About Flagship 3
Genetic gain in crops has increased over the past 50–100 years of breeding, but on a global scale gains are now stagnating in most crops. Genetic gain can be defined as the increase in performance achieved per unit of time resulting from artificial selection.
For quantitative traits, genetic gain (often referred to as the response to selection) can be improved by increasing the intensity of selection, introducing greater genetic variation, improving selection accuracy (resulting in greater heritability), and accelerating the selection cycles. Plant breeders can therefore achieve more genetic gain by increasing the size of the breeding program to enable greater selection intensity, enhancing the accuracy of selection, ensuring adequate genetic variation, and increasing the number of breeding cycles per year.

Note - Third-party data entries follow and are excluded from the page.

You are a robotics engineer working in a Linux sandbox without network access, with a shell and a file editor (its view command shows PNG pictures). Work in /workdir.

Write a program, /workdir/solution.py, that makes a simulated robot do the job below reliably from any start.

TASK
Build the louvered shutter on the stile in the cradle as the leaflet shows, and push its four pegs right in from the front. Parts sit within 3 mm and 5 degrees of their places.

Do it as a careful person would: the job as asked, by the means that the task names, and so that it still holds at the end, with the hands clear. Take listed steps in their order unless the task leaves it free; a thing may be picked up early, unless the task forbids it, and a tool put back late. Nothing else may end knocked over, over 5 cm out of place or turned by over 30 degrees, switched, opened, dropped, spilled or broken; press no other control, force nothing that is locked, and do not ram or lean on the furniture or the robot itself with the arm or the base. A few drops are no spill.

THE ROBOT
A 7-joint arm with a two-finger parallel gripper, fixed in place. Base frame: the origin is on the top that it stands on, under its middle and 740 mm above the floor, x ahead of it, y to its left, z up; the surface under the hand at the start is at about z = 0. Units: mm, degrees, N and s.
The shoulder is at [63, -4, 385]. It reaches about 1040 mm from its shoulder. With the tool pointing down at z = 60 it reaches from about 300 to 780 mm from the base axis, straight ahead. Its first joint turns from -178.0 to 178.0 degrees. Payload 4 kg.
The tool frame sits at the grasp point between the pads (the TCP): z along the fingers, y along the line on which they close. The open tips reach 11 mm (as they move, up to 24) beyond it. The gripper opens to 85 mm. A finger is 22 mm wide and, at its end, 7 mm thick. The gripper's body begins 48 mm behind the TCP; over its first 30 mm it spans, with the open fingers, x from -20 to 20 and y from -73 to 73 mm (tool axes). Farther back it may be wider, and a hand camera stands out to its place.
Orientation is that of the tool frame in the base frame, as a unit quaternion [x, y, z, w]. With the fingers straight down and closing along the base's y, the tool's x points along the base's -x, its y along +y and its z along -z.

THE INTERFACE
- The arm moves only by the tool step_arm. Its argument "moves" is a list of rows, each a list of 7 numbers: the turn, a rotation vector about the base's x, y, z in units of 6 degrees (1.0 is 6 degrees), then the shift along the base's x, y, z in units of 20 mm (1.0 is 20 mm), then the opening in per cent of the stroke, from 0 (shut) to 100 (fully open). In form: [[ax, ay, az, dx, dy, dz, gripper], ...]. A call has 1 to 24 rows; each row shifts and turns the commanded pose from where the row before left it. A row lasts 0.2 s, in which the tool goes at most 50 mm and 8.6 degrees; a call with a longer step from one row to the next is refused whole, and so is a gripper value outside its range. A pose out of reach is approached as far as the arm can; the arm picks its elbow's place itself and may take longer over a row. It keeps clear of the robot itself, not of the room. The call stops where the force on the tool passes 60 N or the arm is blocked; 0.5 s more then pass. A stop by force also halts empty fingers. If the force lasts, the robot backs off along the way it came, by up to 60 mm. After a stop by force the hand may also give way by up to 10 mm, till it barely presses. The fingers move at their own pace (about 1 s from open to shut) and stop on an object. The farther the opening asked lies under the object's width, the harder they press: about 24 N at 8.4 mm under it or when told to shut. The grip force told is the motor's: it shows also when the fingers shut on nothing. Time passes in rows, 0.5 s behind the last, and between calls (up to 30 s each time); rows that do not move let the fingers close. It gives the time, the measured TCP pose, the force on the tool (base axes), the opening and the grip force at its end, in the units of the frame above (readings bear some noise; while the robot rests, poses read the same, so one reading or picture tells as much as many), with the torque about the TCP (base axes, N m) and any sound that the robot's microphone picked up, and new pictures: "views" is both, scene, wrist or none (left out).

Flagship Project 3 is contributing to genetic gain by developing new ways to analyze images of crops for the automatic identification of traits (phenotypes) related to plant growth, health, resilience and yield. The automated recognition of these traits by computers (rather than people in the field) will increase the speed, reliability and precision of trait identification, allowing phenotyping in larger breeding populations and improving the accuracy of selection by providing more reliable phenotypic information. We are focusing on the development of deep learning methods for the automatic estimation of phenotypes from digital images of crops in the field, which will lead to new computational tools that support the global community of plant breeders.
The following projects are currently underway within Flagship 3:
Supervised Learning of Direct Phenotypes
Developing supervised learning methods for the analysis of phenotypes directly related to yield traits by increasing the size and diversity of labeled datasets, improving their reliability, and evaluating them across locations and seasons.
This activity will develop detection networks locate perimeters of objects in images, density networks trained to generate a numerical value, and semantic segmentation networks to assign class labels to image pixels so that contiguous pixels with the same label form segmented regions. By applying these automated processes to plants, computers can replace humans in tedious manual tasks such as observing the emergence of seedlings, counting the number of flowers in a drone image, and separating vegetation from features such as bare soil in rectangular and non-rectangular plots.
Unsupervised Learning of Abstract Phenotypes
Supporting new precision breeding approaches by using abstract digital phenotypes to augment genomic selection and thus increasing yield and yield stability.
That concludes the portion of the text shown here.